2. Wait 15 minutes for temperature to stabilize
3. Using a turkey baster add 2 full squirts of tank water to the bag.
4. Wait 10 minutes then remove two full squirts of bag water and discard, then add two full squirts of tank water to the bag.
5. Repeat this process 4 times then add fish or inverts to the tank along with the bag water. I cut the bag below where the top is rolled down and tilt it sideways so the fish can swim out on their own.

For corals I float the bag for 15 minutes to stabilize the temperature then add directly to the tank.
 
I check salinity, temp and if both are close then after 30 min float they go from bag to net and into qt
 
My LFS is around 1 mile away & my tank has similar parameters to theirs so in they go with no acclimatisation, Corals sulk & fish hide but I've had no losses in 6 years the tank has been running
 
Lots of posts here. In case it isn't clear:
Drip local fish if you want, especially if salinity is off more than a couple points.

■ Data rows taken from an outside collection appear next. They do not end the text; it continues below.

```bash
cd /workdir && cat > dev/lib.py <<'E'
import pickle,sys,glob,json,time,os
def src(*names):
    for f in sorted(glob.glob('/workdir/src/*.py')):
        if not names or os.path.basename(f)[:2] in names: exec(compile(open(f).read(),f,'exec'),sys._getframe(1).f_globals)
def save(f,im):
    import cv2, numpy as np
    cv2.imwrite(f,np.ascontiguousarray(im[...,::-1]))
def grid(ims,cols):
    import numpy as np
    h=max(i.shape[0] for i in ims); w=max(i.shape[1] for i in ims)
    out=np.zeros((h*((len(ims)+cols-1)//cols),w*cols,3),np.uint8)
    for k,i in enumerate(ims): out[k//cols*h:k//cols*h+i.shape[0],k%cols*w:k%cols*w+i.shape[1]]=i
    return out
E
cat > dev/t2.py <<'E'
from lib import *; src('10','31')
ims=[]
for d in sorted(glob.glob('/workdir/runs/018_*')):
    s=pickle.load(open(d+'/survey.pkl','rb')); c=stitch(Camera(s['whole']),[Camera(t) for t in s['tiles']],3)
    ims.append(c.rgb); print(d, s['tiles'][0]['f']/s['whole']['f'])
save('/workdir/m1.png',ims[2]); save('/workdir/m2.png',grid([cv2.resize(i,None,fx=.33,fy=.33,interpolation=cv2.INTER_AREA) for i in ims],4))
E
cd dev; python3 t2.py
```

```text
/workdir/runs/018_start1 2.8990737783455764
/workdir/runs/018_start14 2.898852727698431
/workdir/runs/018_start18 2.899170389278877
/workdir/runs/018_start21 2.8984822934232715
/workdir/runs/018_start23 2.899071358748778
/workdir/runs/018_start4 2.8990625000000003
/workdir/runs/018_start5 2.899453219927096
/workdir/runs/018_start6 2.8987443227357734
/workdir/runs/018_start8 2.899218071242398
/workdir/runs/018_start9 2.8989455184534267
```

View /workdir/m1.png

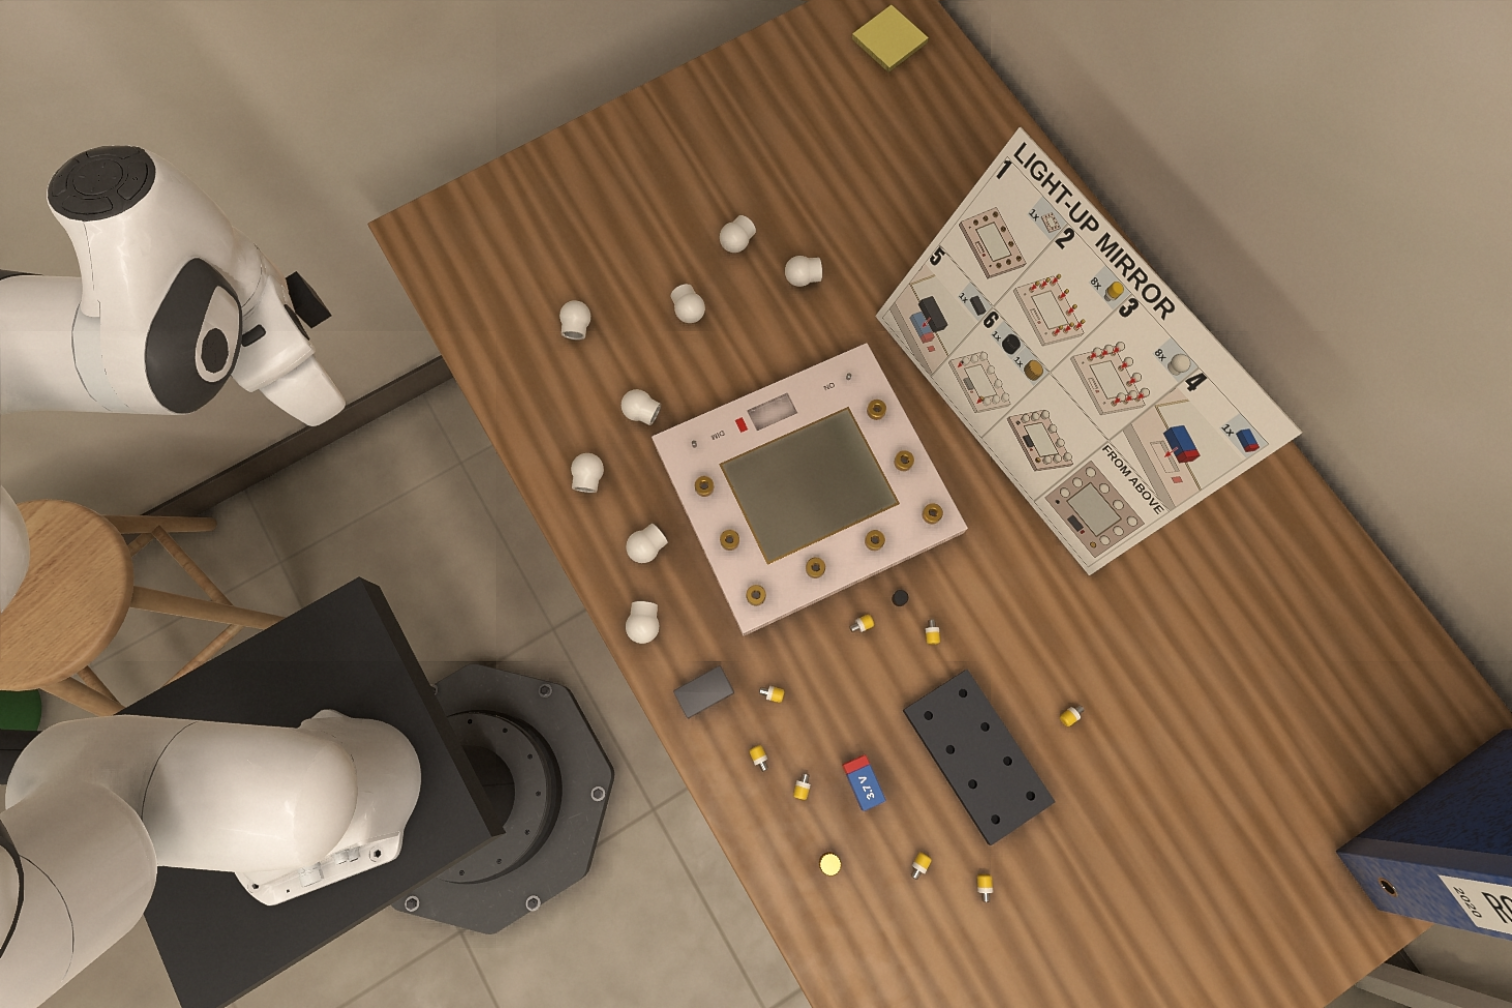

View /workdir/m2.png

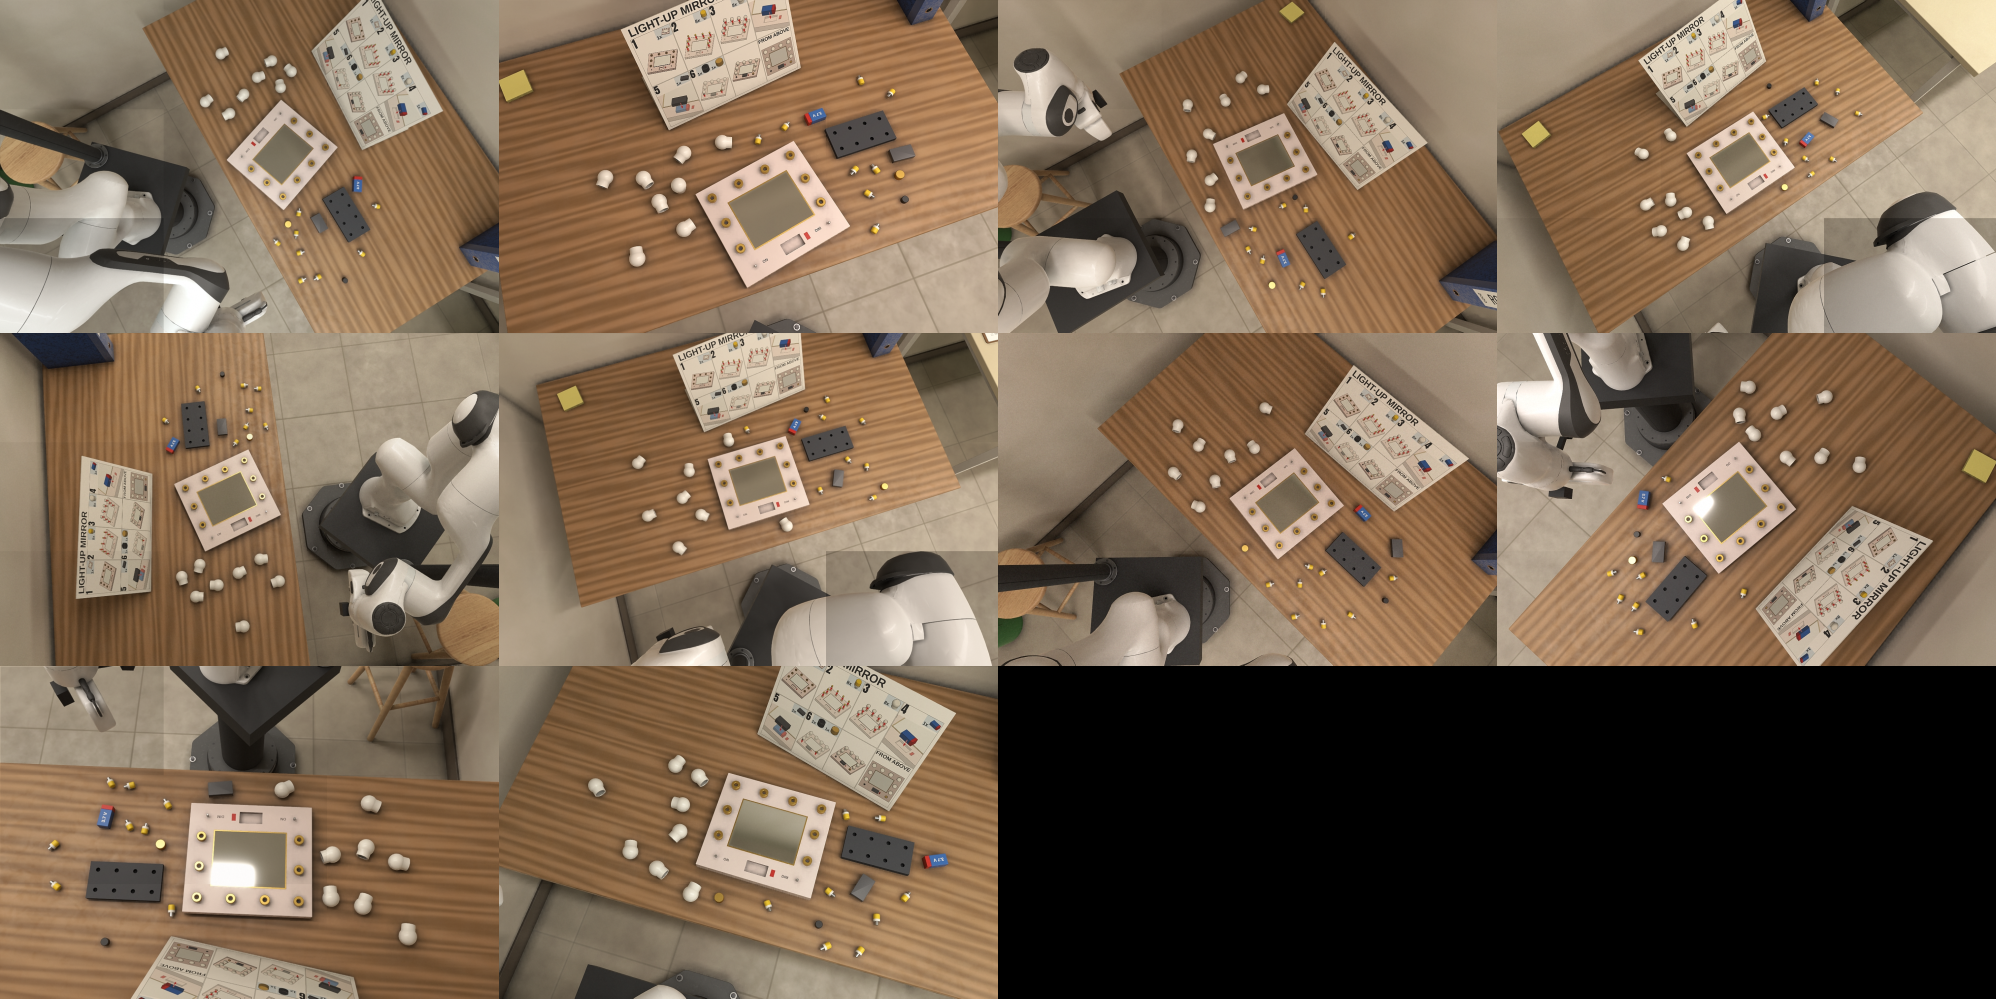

With fish that have been shipped, it is dangerous to drip acclimate, due to the ammonia in the bag. The pH in the shipping water is low, so ammonia is not toxic. As you drip tank water into the bag and the CO2 is degassed, the pH rises and the ammonia in the bag becomes toxic.

I would recommend floating for 20 minutes for temperature, then matching QT salinity to the bag (usually 1.020 range) and then dumping.